Bottom Line:  without a good seal, CSF can and does leak around shunt catheters.  Pseudomeningoceles are a known postoperative possibility with shunts, but their frequency of occurrence is controversial. Secret or not, the answer may be a few added minutes to a shunt placement and a few hundred bucks for a bone bandage.  The bandage keeps soft tissue from the skin flap out of the craniotomy, encouraging more rapid and predictable bone healing around the shunt catheter.  Bone grafting material made from the patient’s own blood (Platelet Rich Fibrin), can be used to further seal the craniotomy before the bandage is placed and everything sewn/stapled shunt.  This is just an opinion I toss out there as a Disabled Dentist With a Hole In My Head.

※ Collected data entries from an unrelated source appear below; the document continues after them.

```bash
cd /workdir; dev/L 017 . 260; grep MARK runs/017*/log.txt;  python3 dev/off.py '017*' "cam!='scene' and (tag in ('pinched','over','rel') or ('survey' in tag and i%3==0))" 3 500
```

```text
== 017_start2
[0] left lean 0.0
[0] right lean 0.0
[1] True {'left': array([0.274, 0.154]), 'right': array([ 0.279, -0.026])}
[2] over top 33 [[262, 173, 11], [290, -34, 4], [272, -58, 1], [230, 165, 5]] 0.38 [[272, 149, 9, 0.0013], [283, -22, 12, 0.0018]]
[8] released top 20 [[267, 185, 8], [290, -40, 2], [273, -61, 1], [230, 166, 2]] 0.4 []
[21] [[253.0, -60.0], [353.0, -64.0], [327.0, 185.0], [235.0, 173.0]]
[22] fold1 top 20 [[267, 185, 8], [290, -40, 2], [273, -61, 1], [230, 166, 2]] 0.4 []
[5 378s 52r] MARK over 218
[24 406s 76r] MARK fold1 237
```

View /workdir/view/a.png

It is my fervent hope that this clicks with ShuntWhisperer fans (both of you), maybe some docs, and that maybe, just maybe, addressing this small issue will make the post treatment course of other ICPDD patients and VP shunt recipients in general better.   As always, prayers to all.  Questions can now be sent via email to whispers@shuntwhisperer.com, and I am have setting a Twitter Feed specifically for ShuntWhisperer.

 

The Shunt Whisperer

May 19, 2018

Missing my wife in my life more and more every day: I love you, baby.